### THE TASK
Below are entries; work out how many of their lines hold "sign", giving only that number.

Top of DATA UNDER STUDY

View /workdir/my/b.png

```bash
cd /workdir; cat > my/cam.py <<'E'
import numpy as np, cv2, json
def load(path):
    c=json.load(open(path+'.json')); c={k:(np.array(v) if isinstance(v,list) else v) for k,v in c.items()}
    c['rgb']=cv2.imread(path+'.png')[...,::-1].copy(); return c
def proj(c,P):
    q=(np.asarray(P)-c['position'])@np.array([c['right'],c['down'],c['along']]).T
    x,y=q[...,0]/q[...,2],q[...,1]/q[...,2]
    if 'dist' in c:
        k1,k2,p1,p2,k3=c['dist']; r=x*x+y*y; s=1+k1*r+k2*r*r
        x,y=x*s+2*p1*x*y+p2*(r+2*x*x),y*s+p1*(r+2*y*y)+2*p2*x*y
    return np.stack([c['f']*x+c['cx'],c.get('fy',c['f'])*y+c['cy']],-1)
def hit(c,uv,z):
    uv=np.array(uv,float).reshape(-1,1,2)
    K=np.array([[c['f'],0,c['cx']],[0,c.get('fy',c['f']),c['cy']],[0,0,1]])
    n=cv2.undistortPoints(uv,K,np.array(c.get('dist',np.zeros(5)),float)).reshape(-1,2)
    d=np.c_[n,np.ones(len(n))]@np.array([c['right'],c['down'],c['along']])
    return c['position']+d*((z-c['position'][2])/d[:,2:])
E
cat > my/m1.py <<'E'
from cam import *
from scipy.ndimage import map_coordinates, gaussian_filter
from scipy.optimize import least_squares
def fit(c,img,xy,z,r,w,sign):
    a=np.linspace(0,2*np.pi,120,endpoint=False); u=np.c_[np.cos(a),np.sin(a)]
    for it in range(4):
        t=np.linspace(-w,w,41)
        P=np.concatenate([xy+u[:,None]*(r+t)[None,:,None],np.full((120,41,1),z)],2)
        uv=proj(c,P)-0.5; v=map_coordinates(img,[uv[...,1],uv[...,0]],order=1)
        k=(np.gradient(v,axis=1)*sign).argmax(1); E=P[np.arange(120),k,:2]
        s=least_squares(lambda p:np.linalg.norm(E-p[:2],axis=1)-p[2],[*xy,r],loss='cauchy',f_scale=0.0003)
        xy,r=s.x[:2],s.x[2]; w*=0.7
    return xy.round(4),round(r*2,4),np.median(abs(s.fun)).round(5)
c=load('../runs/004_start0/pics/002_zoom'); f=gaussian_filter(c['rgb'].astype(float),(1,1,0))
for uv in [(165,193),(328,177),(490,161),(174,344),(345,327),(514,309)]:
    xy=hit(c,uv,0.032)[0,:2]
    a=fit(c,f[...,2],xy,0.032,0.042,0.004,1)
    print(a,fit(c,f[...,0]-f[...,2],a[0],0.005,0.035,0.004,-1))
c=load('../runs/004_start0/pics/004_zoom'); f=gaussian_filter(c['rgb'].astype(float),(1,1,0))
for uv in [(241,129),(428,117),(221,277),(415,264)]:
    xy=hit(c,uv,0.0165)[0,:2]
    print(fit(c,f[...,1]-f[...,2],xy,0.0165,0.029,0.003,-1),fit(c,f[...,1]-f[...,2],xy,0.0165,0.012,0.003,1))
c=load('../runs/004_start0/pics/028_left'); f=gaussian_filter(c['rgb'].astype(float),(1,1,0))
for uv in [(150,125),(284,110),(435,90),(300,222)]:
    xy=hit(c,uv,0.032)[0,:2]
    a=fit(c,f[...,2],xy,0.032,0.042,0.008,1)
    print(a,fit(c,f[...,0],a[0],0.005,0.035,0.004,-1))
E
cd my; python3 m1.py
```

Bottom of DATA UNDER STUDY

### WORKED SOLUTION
2